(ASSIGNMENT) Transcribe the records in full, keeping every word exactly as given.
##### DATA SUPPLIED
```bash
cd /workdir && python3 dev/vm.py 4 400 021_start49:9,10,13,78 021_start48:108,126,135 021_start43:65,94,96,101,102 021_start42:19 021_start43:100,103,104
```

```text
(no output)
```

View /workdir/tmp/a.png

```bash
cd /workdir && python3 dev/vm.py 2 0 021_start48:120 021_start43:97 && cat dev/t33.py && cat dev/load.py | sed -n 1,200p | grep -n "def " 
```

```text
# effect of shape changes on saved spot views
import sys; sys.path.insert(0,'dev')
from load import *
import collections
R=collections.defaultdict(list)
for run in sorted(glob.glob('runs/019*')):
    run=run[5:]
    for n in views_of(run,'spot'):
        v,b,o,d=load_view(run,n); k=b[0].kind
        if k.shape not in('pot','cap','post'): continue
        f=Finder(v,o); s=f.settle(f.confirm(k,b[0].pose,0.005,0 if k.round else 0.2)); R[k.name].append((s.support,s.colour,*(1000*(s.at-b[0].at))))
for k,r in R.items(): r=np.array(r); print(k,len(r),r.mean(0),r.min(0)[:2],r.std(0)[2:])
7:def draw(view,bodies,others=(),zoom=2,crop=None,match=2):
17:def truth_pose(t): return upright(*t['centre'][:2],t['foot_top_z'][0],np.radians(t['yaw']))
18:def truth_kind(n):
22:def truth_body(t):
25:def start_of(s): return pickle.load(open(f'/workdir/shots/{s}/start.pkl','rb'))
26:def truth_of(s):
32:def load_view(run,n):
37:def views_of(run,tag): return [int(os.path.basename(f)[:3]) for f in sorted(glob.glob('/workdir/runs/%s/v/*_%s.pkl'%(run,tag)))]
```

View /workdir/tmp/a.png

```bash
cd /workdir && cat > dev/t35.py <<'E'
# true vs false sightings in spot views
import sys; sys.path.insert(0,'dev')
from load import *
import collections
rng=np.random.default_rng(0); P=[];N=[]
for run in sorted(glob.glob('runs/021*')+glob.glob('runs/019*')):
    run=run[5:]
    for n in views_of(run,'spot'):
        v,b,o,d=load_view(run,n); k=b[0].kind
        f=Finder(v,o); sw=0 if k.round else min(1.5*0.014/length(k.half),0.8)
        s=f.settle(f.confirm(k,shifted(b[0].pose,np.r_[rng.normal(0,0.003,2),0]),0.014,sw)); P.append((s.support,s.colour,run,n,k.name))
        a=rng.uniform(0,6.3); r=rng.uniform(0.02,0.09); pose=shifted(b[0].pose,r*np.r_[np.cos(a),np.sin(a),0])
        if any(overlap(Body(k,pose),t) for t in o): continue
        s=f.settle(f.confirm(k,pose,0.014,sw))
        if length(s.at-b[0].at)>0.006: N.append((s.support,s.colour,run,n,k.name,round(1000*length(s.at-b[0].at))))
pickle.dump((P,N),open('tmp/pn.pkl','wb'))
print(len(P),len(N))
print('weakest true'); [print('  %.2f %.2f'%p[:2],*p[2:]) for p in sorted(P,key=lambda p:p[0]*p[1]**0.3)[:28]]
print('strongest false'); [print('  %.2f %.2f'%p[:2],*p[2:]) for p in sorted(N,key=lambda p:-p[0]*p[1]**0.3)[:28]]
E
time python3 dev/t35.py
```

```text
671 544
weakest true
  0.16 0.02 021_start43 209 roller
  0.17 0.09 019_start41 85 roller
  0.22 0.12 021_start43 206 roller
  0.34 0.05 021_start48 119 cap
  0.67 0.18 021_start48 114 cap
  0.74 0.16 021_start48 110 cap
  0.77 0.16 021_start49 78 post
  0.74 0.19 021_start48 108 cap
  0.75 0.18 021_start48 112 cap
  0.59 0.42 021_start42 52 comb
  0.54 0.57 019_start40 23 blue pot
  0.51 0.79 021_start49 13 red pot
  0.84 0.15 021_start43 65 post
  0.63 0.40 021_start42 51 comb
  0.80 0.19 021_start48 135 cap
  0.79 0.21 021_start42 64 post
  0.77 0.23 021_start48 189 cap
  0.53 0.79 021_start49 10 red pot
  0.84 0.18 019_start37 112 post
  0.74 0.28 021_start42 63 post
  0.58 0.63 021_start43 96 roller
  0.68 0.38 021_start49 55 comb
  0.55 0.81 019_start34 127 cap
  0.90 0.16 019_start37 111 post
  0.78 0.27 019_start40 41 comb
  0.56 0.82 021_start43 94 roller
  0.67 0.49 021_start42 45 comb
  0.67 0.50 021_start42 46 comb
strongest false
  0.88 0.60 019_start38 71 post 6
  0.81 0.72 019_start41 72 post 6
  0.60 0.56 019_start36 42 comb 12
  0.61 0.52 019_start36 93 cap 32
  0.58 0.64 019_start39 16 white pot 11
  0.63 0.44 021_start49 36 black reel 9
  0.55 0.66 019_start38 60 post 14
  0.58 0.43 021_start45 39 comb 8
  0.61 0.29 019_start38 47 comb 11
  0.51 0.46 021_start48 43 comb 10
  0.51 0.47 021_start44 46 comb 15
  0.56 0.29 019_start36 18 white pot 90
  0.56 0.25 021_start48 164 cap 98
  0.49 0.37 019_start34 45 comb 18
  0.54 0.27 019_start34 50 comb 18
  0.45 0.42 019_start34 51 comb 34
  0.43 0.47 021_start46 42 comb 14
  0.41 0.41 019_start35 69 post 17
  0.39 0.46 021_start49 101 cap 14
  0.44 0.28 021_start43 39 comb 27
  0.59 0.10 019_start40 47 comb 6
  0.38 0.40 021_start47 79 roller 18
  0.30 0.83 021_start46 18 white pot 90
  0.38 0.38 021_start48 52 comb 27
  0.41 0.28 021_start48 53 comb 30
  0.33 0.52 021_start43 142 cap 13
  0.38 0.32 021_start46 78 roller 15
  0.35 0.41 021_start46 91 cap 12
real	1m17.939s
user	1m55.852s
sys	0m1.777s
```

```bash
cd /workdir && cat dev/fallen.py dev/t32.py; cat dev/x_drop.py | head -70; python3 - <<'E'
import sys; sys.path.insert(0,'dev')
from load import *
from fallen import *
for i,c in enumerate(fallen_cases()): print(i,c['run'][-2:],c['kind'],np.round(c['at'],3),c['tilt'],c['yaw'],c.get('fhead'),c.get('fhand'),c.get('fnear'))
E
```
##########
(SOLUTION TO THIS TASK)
```bash
cd /workdir && python3 dev/vm.py 4 400 021_start49:9,10,13,78 021_start48:108,126,135 021_start43:65,94,96,101,102 021_start42:19 021_start43:100,103,104
```

```text
(no output)
```

View /workdir/tmp/a.png

```bash
cd /workdir && python3 dev/vm.py 2 0 021_start48:120 021_start43:97 && cat dev/t33.py && cat dev/load.py | sed -n 1,200p | grep -n "def " 
```

```text
# effect of shape changes on saved spot views
import sys; sys.path.insert(0,'dev')
from load import *
import collections
R=collections.defaultdict(list)
for run in sorted(glob.glob('runs/019*')):
    run=run[5:]
    for n in views_of(run,'spot'):
        v,b,o,d=load_view(run,n); k=b[0].kind
        if k.shape not in('pot','cap','post'): continue
        f=Finder(v,o); s=f.settle(f.confirm(k,b[0].pose,0.005,0 if k.round else 0.2)); R[k.name].append((s.support,s.colour,*(1000*(s.at-b[0].at))))
for k,r in R.items(): r=np.array(r); print(k,len(r),r.mean(0),r.min(0)[:2],r.std(0)[2:])
7:def draw(view,bodies,others=(),zoom=2,crop=None,match=2):
17:def truth_pose(t): return upright(*t['centre'][:2],t['foot_top_z'][0],np.radians(t['yaw']))
18:def truth_kind(n):
22:def truth_body(t):
25:def start_of(s): return pickle.load(open(f'/workdir/shots/{s}/start.pkl','rb'))
26:def truth_of(s):
32:def load_view(run,n):
37:def views_of(run,tag): return [int(os.path.basename(f)[:3]) for f in sorted(glob.glob('/workdir/runs/%s/v/*_%s.pkl'%(run,tag)))]
```

View /workdir/tmp/a.png

```bash
cd /workdir && cat > dev/t35.py <<'E'
# true vs false sightings in spot views
import sys; sys.path.insert(0,'dev')
from load import *
import collections
rng=np.random.default_rng(0); P=[];N=[]
for run in sorted(glob.glob('runs/021*')+glob.glob('runs/019*')):
    run=run[5:]
    for n in views_of(run,'spot'):
        v,b,o,d=load_view(run,n); k=b[0].kind
        f=Finder(v,o); sw=0 if k.round else min(1.5*0.014/length(k.half),0.8)
        s=f.settle(f.confirm(k,shifted(b[0].pose,np.r_[rng.normal(0,0.003,2),0]),0.014,sw)); P.append((s.support,s.colour,run,n,k.name))
        a=rng.uniform(0,6.3); r=rng.uniform(0.02,0.09); pose=shifted(b[0].pose,r*np.r_[np.cos(a),np.sin(a),0])
        if any(overlap(Body(k,pose),t) for t in o): continue
        s=f.settle(f.confirm(k,pose,0.014,sw))
        if length(s.at-b[0].at)>0.006: N.append((s.support,s.colour,run,n,k.name,round(1000*length(s.at-b[0].at))))
pickle.dump((P,N),open('tmp/pn.pkl','wb'))
print(len(P),len(N))
print('weakest true'); [print('  %.2f %.2f'%p[:2],*p[2:]) for p in sorted(P,key=lambda p:p[0]*p[1]**0.3)[:28]]
print('strongest false'); [print('  %.2f %.2f'%p[:2],*p[2:]) for p in sorted(N,key=lambda p:-p[0]*p[1]**0.3)[:28]]
E
time python3 dev/t35.py
```

```text
671 544
weakest true
  0.16 0.02 021_start43 209 roller
  0.17 0.09 019_start41 85 roller
  0.22 0.12 021_start43 206 roller
  0.34 0.05 021_start48 119 cap
  0.67 0.18 021_start48 114 cap
  0.74 0.16 021_start48 110 cap
  0.77 0.16 021_start49 78 post
  0.74 0.19 021_start48 108 cap
  0.75 0.18 021_start48 112 cap
  0.59 0.42 021_start42 52 comb
  0.54 0.57 019_start40 23 blue pot
  0.51 0.79 021_start49 13 red pot
  0.84 0.15 021_start43 65 post
  0.63 0.40 021_start42 51 comb
  0.80 0.19 021_start48 135 cap
  0.79 0.21 021_start42 64 post
  0.77 0.23 021_start48 189 cap
  0.53 0.79 021_start49 10 red pot
  0.84 0.18 019_start37 112 post
  0.74 0.28 021_start42 63 post
  0.58 0.63 021_start43 96 roller
  0.68 0.38 021_start49 55 comb
  0.55 0.81 019_start34 127 cap
  0.90 0.16 019_start37 111 post
  0.78 0.27 019_start40 41 comb
  0.56 0.82 021_start43 94 roller
  0.67 0.49 021_start42 45 comb
  0.67 0.50 021_start42 46 comb
strongest false
  0.88 0.60 019_start38 71 post 6
  0.81 0.72 019_start41 72 post 6
  0.60 0.56 019_start36 42 comb 12
  0.61 0.52 019_start36 93 cap 32
  0.58 0.64 019_start39 16 white pot 11
  0.63 0.44 021_start49 36 black reel 9
  0.55 0.66 019_start38 60 post 14
  0.58 0.43 021_start45 39 comb 8
  0.61 0.29 019_start38 47 comb 11
  0.51 0.46 021_start48 43 comb 10
  0.51 0.47 021_start44 46 comb 15
  0.56 0.29 019_start36 18 white pot 90
  0.56 0.25 021_start48 164 cap 98
  0.49 0.37 019_start34 45 comb 18
  0.54 0.27 019_start34 50 comb 18
  0.45 0.42 019_start34 51 comb 34
  0.43 0.47 021_start46 42 comb 14
  0.41 0.41 019_start35 69 post 17
  0.39 0.46 021_start49 101 cap 14
  0.44 0.28 021_start43 39 comb 27
  0.59 0.10 019_start40 47 comb 6
  0.38 0.40 021_start47 79 roller 18
  0.30 0.83 021_start46 18 white pot 90
  0.38 0.38 021_start48 52 comb 27
  0.41 0.28 021_start48 53 comb 30
  0.33 0.52 021_start43 142 cap 13
  0.38 0.32 021_start46 78 roller 15
  0.35 0.41 021_start46 91 cap 12
real	1m17.939s
user	1m55.852s
sys	0m1.777s
```

```bash
cd /workdir && cat dev/fallen.py dev/t32.py; cat dev/x_drop.py | head -70; python3 - <<'E'
import sys; sys.path.insert(0,'dev')
from load import *
from fallen import *
for i,c in enumerate(fallen_cases()): print(i,c['run'][-2:],c['kind'],np.round(c['at'],3),c['tilt'],c['yaw'],c.get('fhead'),c.get('fhand'),c.get('fnear'))
E
```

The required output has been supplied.